Profil Wimpy S Tjetjep, Ikon Bridge Indonesia

Wimpy S Tjetjep merupakan ketua umum PB GABSI yang paling dekat dan sangat peduli dengan kondisi atlet serta komunitas bridge.

Liputan6.com, Jakarta - Mantan ketua umum Pengurus Besar Gabungan Bridge Seluruh Indonesia Wimpy S Tjetjep meninggal dunia. Almarhum meninggal di usia 68 tahun, Minggu, 14 November 2021.

Sejak 2015, Wimpy S Tjetjep terkena penyakit stroke. "Beberapa waktu lalu kondisinya menurun, kemudian sempat membaik," kata sekretariat PB Gabsi Yulian Tosra seperti dikutip Gerak Kita.

Wimpy pernah menjadi ketua umum PB GABSI periode 2006-2010. Selain itu, dia juga sempat menjabat sebagai kedua dewan pembina PB GABSI 2010-2014 dan anggota badan pembina PB GABSI 2018-2022.

"Beliau ketum yang paling dekat dengan pemain. Beliau sangat peduli dengan kondisi atlet dan komunitas bridge," ucap Yulian. "Para atlet tidak hanya didukung untuk berprestasi, namun juga dalam berkarier. Beberapa atlet berhasil membangun karier di BUMN."

 

Semua untuk bridge

Wimpy S Tjetjep adalah alumni Teknik Geologi Institut Teknologi Bandung. Menurut mantan atlet bridge Pudji Balistika di Facebook, Wimpy memiliki semangat yang luar biasa dalam menekuni olahraga asah otak itu.

"Beliau baru saja pulang kerja, ikut berlatih, bahkan tas kerjanya saja belum sempat disimpan di rumah," kata Pudji tentang sosok Wimpy.

Wimpy kemudian membentuk Team Geologi dengan mempersatukan pemain-pemain bridge kota Bandung.

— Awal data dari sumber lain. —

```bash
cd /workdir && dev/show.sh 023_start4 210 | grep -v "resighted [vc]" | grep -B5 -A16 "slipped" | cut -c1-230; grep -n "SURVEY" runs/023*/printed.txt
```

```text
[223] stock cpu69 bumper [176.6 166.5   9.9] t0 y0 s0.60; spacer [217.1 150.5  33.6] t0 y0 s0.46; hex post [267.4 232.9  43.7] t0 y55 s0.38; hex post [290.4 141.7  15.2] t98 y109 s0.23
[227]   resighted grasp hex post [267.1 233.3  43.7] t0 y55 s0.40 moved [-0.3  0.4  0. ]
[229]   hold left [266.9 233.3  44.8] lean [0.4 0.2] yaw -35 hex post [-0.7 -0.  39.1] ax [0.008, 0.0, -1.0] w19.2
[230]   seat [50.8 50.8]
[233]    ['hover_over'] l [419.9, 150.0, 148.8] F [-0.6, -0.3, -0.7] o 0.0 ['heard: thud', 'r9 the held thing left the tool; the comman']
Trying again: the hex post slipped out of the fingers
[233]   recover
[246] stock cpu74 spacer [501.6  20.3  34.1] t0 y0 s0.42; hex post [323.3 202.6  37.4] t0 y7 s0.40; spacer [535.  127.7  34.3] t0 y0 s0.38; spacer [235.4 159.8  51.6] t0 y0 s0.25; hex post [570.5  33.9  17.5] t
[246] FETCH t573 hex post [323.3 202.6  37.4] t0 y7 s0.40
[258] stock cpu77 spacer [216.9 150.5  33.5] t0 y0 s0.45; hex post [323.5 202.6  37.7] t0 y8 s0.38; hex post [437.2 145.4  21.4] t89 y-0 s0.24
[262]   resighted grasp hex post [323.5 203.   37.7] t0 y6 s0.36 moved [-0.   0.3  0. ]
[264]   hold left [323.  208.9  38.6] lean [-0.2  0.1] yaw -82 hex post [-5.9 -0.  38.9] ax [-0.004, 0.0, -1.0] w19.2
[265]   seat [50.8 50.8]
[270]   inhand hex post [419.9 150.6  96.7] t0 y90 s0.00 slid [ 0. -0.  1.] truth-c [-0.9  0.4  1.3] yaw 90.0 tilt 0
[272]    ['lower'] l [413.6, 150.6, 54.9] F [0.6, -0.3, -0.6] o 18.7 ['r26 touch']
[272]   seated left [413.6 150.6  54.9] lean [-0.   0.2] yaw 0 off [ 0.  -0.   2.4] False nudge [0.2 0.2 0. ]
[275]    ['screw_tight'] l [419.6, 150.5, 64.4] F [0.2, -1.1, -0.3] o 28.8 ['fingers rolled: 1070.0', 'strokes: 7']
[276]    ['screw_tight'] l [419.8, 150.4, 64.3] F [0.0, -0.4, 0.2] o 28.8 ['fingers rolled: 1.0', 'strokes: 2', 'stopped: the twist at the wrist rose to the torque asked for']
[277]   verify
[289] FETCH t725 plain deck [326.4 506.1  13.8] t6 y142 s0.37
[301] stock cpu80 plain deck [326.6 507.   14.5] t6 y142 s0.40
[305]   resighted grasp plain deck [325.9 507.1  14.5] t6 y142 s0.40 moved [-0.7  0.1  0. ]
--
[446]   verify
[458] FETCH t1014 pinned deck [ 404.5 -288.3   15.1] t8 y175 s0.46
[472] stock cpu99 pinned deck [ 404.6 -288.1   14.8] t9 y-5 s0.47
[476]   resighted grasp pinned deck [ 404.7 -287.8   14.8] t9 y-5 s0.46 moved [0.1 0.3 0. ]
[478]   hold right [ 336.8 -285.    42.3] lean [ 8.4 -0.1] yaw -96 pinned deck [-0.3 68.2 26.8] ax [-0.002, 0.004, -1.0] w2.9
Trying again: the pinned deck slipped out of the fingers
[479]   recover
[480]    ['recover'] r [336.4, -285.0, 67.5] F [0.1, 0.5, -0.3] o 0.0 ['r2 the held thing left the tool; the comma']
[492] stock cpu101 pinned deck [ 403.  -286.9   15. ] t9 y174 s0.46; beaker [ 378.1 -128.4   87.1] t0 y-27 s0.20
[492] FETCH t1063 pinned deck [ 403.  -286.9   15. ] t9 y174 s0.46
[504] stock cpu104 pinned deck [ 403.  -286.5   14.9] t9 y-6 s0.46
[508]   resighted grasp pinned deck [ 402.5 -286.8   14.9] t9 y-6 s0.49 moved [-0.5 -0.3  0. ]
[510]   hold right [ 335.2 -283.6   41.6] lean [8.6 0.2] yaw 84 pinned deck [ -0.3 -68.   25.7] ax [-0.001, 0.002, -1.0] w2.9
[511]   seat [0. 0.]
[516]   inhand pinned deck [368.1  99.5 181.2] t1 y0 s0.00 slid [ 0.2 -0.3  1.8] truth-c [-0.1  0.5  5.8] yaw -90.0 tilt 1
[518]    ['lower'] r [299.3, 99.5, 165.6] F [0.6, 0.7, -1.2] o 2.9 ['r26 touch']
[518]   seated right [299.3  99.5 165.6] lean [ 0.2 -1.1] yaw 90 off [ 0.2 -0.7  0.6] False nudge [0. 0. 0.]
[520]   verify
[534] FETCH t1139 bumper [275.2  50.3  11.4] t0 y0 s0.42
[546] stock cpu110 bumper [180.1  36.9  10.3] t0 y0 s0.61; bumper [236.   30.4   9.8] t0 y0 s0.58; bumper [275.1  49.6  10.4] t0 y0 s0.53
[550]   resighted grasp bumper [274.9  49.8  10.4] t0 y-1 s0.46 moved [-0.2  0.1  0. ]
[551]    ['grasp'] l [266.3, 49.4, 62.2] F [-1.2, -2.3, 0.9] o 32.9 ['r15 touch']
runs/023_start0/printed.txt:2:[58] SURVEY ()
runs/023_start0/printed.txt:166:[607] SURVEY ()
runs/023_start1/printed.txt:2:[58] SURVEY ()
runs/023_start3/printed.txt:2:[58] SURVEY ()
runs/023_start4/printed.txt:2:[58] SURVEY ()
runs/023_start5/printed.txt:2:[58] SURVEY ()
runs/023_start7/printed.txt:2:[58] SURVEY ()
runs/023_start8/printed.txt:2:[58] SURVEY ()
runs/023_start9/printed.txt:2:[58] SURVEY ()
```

Dia menata pemain dan pengurus dengan gaya karyawan Geologi.

"Pokoknya bridge Jawa Barat harus ada kemajuan, harus cepat menumpas kerikil-kerikil dan hal-hal yang kurang bermanfaat," ucao Wimpy seperti diceritakan Pudji.

Tidak hanya pikiran dan keluarga, Wimpy juga mengeluarkan banyak biaya untuk timnya yang bertanding di kejuaraan nasional. "Kartu kredit yang seharusnya untuk makan keluarga beliau pergunakan untuk biaya bridge. Saya baru melihat pejabat pemerintah yang edan untuk bridge padahal beliau masih pendatang baru," tutur Pudji.

Prestasi Geologi dipimpin Wimpy terus menunjukan grafik prestasi yang meningkat. Mulai jadi juara di Jawa Barat, langganan menjuarai turnamen di Jakarta, bahkan merambah sampai ke Surabaya dan kota – kota lain. Geologi juga mulai jadi langganan juara di tingkat ASEAN.